The Abu Dhabi location is supposed to be a full-service school like the New York, LA and recently opened Madrid locations, but it hasn't hit full throttle yet. "What we're doing is rolling out our courses," says Nodilo. "Next we'll be adding screenwriting, so next February we'll be running every single programme we run in New York and LA with the same teachers. We'll be the same campus, just in Abu Dhabi."

But why Abu Dhabi? "There's just so much growth here," says Nodilo. "We're really big on getting into markets where people might not have access to this style of film making." There are six Emiratis enrolled in the school right now and Nodilo hopes that there will be more to come. In addition to Gulf residents, NYFA - Abu Dhabi is drawing students who might not otherwise travel to the American, Far Eastern or European campuses and there is a substantial contingent from the Subcontinent.

Another filmmaking student, Alex Mendez, 20, came from Bangladesh to learn the craft after spending a few years in Bollywood. Mendez says he warily eyed the NYFA's Los Angeles location, but finally decided to come on board when he heard that they were opening NYFA in Abu Dhabi. "I was very relieved there was something near my home," he says. "Now, you know, I can get back to my home any time I want to." Mendez says he envisions himself back in Bollywood after he completes his studies. He hopes that in five to 10 years he will be a young film mogul in Mumbai, a sentiment echoed by other students who would rather make movies in India than try to eke out a living in Hollywood.

Though Mendez is in the filmmaking programme, he is acting the part of one of the two competing boys in The Cookie today. He races towards the plated biscuit along with Niyaz "Nick" Karazhigitov, an acting student from Kazakhstan, every time director Habbous snaps his fingers. They do about seven rehearsals and then try filming it. Mendez and Karazhigitov disagree with each other about how to act out their crucial look before the two-yard biscuit dash. "You should look like this," says Karazhigitov, bulging his eyes out in a slapstick and highly unsubtle fashion. It's no surprise he wants to act in comedies and action films after graduation. "No ? just chill, like this," responds Mendez, who slides his eyes to the side like a sly cat.

Afterwards, Karazhigitov and Mendez are excited for feedback. "What do you think about our scene?" says Mendez. "Is it realistic?" asks Karazhigitov. A difficult judgement to make - they may have both made convincing runs for the cookie, but racing someone to a biscuit isn't exactly a mundane occurence. Still, they both performed to Habbous' liking, which is pretty good for their first attempt. Karazhigitov is clearly thrilled to be acting, as small as the part may be.

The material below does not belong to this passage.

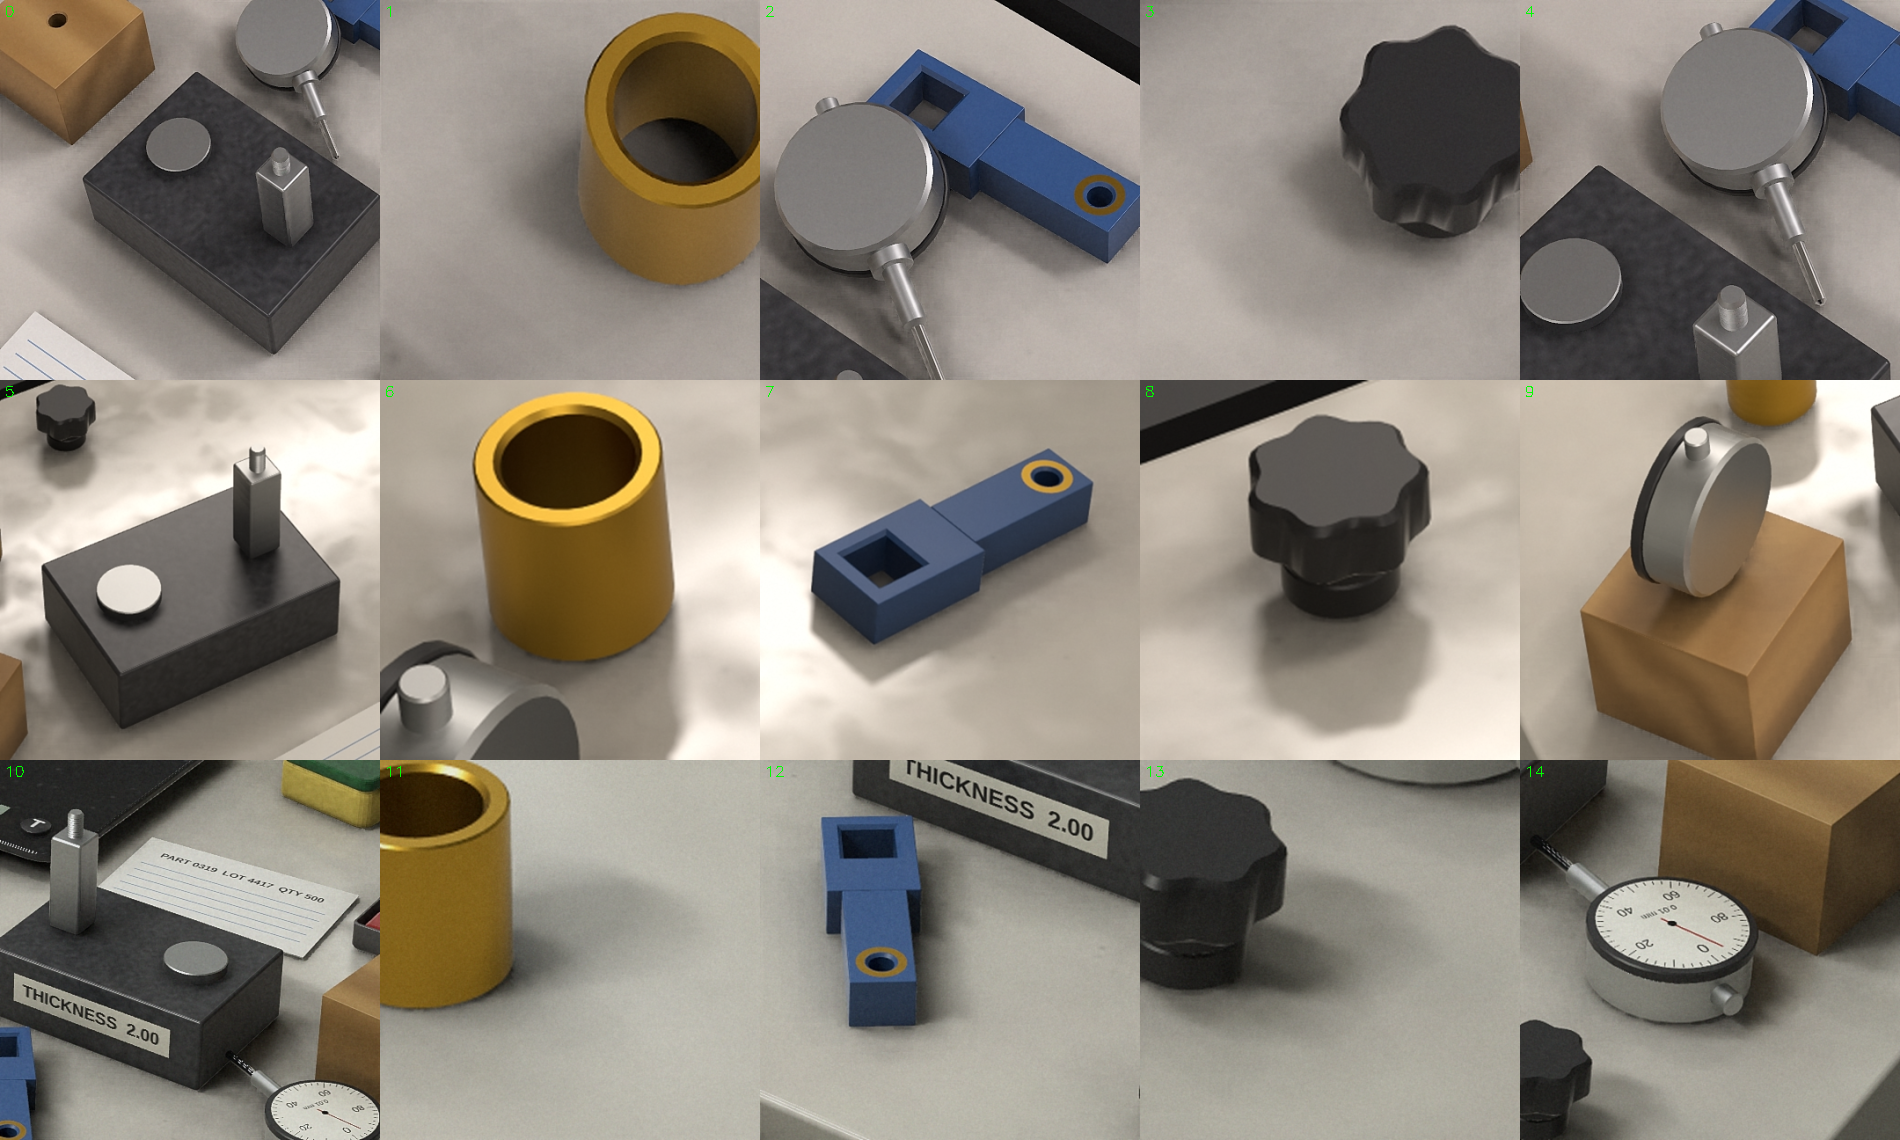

He chose NYFA's Abu Dhabi campus because of the ease of obtaining a visa. "It's difficult to enter somewhere else like LA or New York, it would take a long time, but here, it's easy," he says of the visa regulations. Karazhigitov, who is 17, looks more like a displaced surfer boy in cut off jean shorts, a pink T-shirt and flip-flops than the acting conservatory student that he is now. "And in Abu Dhabi, you get more attention because there are fewer students."

He plans to move to Los Angeles after the programme ends and seems to have no doubt that he will succeed in his chosen profession, never mind the fact that his English is not yet perfect. "You act in all languages - everywhere you act," says Karazhigitov, who speaks both Russian and Kazakh fluently. "If you get these elements worked out, you can do everything. You can even be, I don't know, you can even be from Antarctica and it doesn't matter." It's unlikely that NYFA will be opening an Antarctic film academy any time soon, though certainly it fits NYFA's expansion policy of starting schools in regions without access to film training.

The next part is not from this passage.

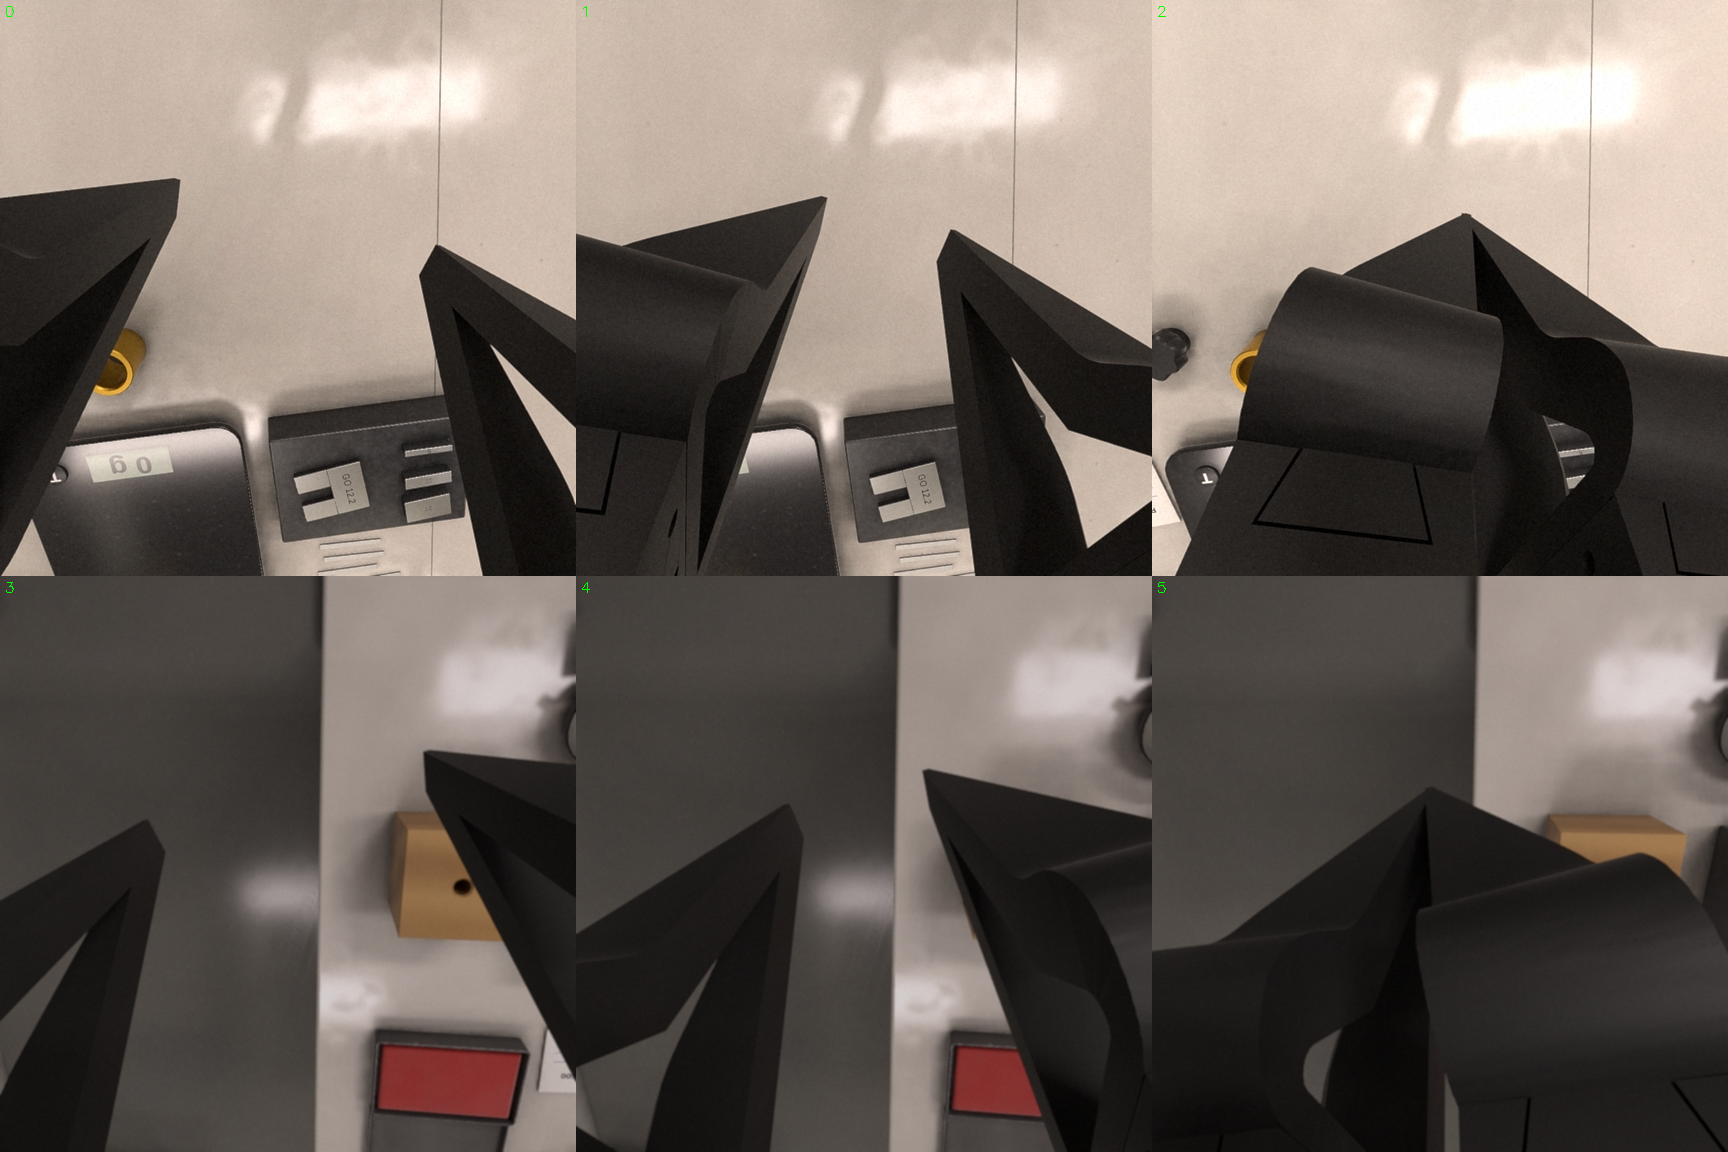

When asked about his preference for acting over filmmaking, since the acting programme in NYFA - Abu Dhabi has roughly one-third the students that the filmmaking programme does, he says that he has wanted to be an actor since the age of five. Karazhigitov sees himself in 10 years as "A player in show business, as an actor being in this atmosphere." When asked why, he admits that's it not just about the craft. "First of all, it's fun, and then there's the red carpet of course, money and fame."